Well, part of that was coming from the Jewish scholastic tradition - I'm assuming there's at least one or two books in the Cult. Plus instructors with Holy Magic Theory that can act as (potential) sources of Inspiration. But after that, yeah - he has to go track down other Holy Magi, and convince them to teach him for a season or two. And then integrate, and deal with the consequences of publishing "healing spells that don't rquire vim, but do require you eat kosher for a season" or "Intelligo effects that consistently and accurate identity demons. Really."

Yep - my thought is that the main Flaw picked up by joining the Cult is "plagued by Supernatural Entity" - specifically, the Angel of Magic (Sepheriel?) tends to come into your house, and check on what you're doing. The fact that he's not actually being a holy mage is probably going to cause some friction.

Also, the magi has the "prove he's a better magi than his paren" flaw - which is why he's out doing stuff like this. (His other projects include "being Primus, despite being completely unqualified", "let's make all the grogs Magisters in Arbitus, because I don't like being surrounded by stupid people", and "I think I can have four apprentices, easy!")

I would think that the main benefits would be the ability to avoid the Limit of the Divine - but it's not actually that. By itself, I suppose Holy magic mainly grants the ability to use Divine auras and Fatigue instead of vis (that last one being kind of nice, actually). To use the actual Holy Magic abilities, you'd need the Powers/Methods. (which are separate integrations, I guess.)

I think that Learned Magician-style amulets and chartae combined with Holy Magic well conveys the look and feel of a Kabbalistic Hermetic Magic. (A more Hedge Kabbalah tradition that has both LM and Divine Magic, is very apt. With a generous interpretation of Learned Magician rules, I would understand an unwillingness to tangle with these guys after the schism war.)

Start with Performance Magic: Scribe (K'tav Ashur) for casting sponts and formulaics while writing some Biblical verse or Aramaic gibberish while calling them out.

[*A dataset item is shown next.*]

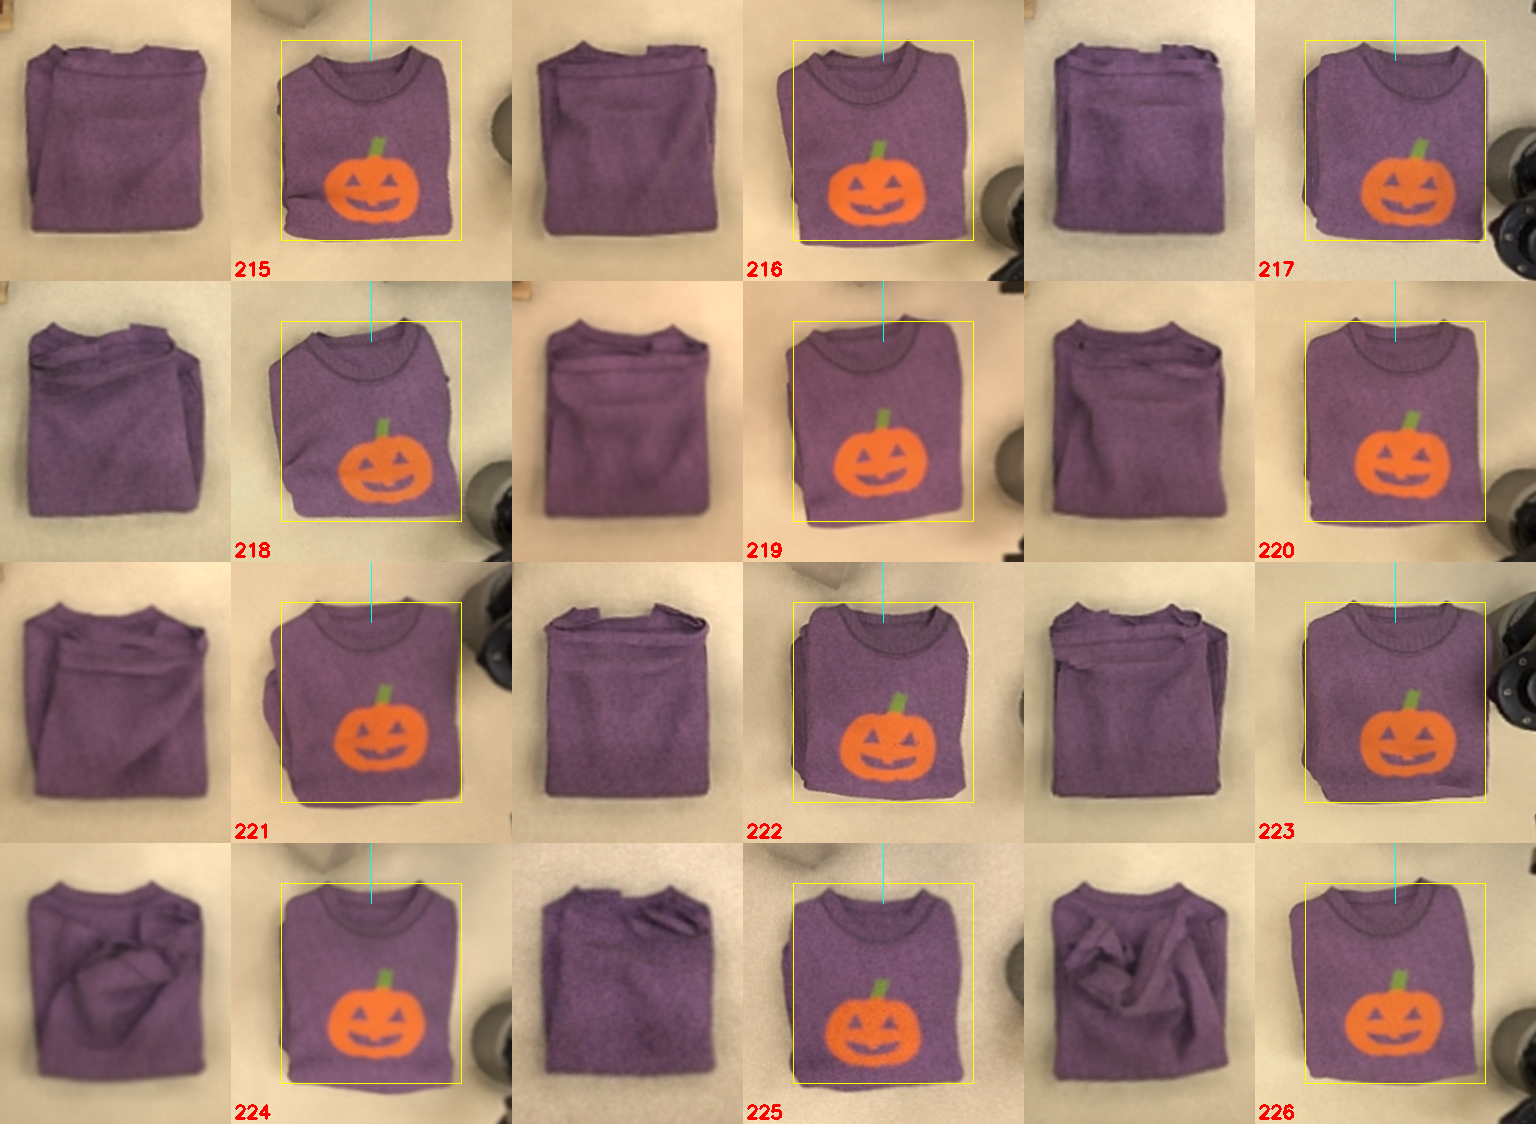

Then Sorcerous Magic tainted by Divine.

Then a Major Mystery Virtue that adds one of <Magic, Faerie, Infernal, Divine> Lore to Casting Score, also aligning spell to that realm.

The Amulet virtue is fine, but they should last much longer, given how often mezuzot need to be checked.

The breakthrough from LM allowing fast charged items is also apt, though very owerful.

anyway,

Ken

One thing Jewish magi might want to do is find a replacement for Artes Liberales and Philosophiae in ritual and ceremonial magic. Astrology and "natural magic with herbs and stones" are both explicitly prohibited by mitzvah, if I'm reading the mitzvah right.

strokes chin rabbinically

Depends who you ask.

AL and Ph work nicely, though the books read to develop AL would be different, and some of the correspondences from Ph might also be different. A skim through Sefer Yitzarah in translation might be worthwhile. The "book" is 1000 words, is one of the more comprehensible original source books, and is really not much more than a series of correspondences, including astrological.

Rabbis have debated what is magic or not, what magic is forbidden, why it is forbidden, etc.

A tradition that considers Hermetic Magic to be natural would rule that this is kosher, though pagan practices that go along with it are idolatrous. They might say that the "Hermes" in OoH refers to the person, not the god, so would be ok being members, etc., though might want to change the name "lest people be confused." Using magic to break the Sabbath would be as much a sin as doing it by hand.